Constructed from some six million biscuit-coloured bricks, this monolithic church towers like a rocket ship over the quiet residential streets that surround it. Designed by Peder Vilhelm Jensen-Klint in 1913 (although not finished until after his death in 1940) this rare example of religious expressionist architecture is a pilgrimage for design enthusiasts. 

Every element of the interior has been carefully considered, from the neat rows of beechwood-and-wicker chairs – designed for the church by the architect’s son, Kaare Klint – to the suspended light fittings, soaring columns and minimalist wooden hymn boards. Note the seemingly incongruous four-masted model ship floating above the south aisle: votive ships are common in Danish churches but this is the largest example in the country.

14B På Bjerget, 2400
+45 3581 5442

Danmarks Nationalbank, city centre

Denmark’s central bank moved its HQ from Slotsholmen to Holmen’s Canal in 1870, and in 1961 several leading architects were invited to submit proposals for its expansion. Arne Jacobsen won, and the building as we know it was constructed between 1965 and 1978, with Copenhagen-based architecture and design practice Dissing 1 Weitling completing the project after Jacobsen’s death in 1971. 
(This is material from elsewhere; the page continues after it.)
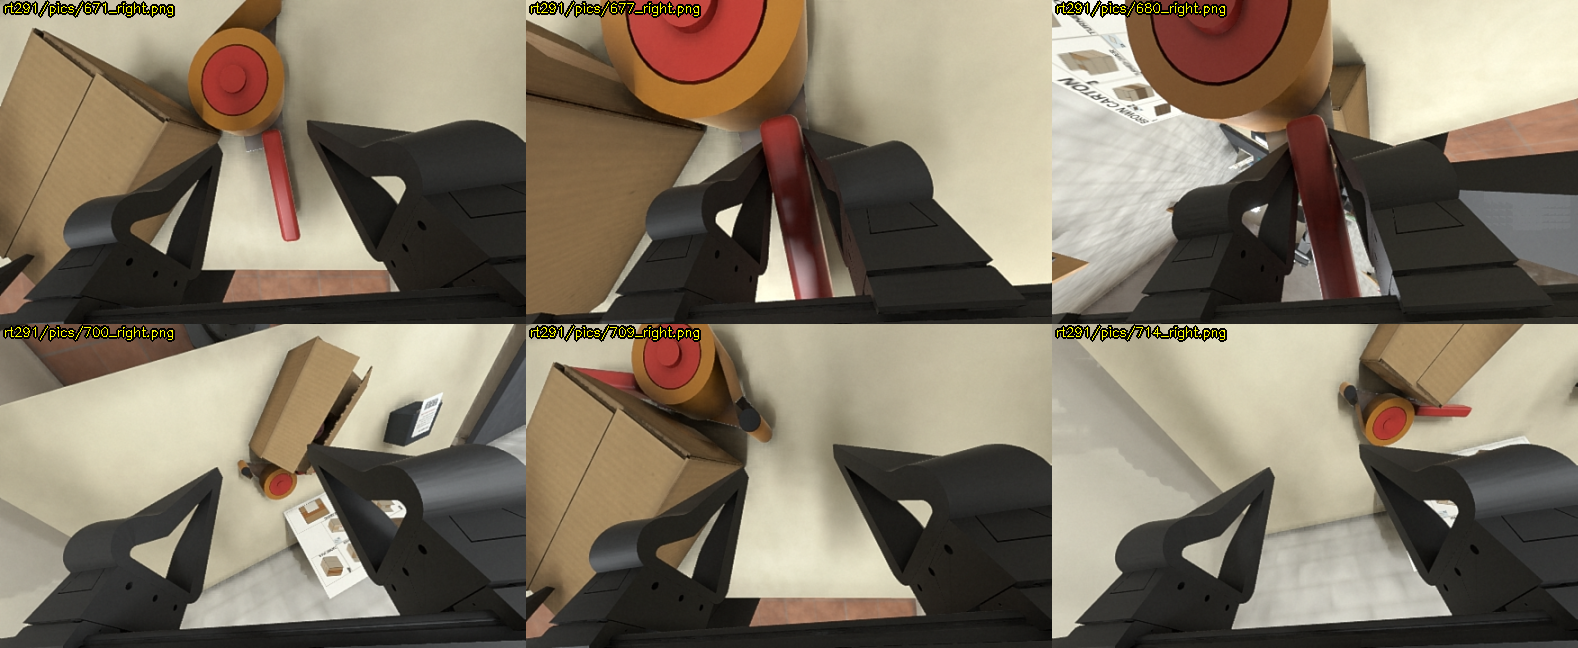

The clean-cut Danmarks Nationalbank appears to be impenetrable behind a curtain-like façade. On Havnegade, however, is a modest entrance that leads into the lobby, open to the public on weekdays from 09.00 to 16.00. The 20-metre-high wedge-shaped space is lined, as is the façade, with light Porsgrunn marble. A sculptural steel-and-glass staircase, which is dotted with coin-like lights, ascends the building’s six floors.

5 Havnegade, 1093
+45 3363 6363

Børsen, city centre

The privately owned Danish stock exchange is closed to the public – but with an exterior like this you’re not short on things to look at. The copper roof and 56-metre-tall spire – formed from the entwined tails of four dragons – are well-known city landmarks. Stroll the length of the richly embellished red-brick building and you’ll come face-to-face with equally eye-catching details: individuals peek out of pediments above windows and bare-chested figures top ornate columns. 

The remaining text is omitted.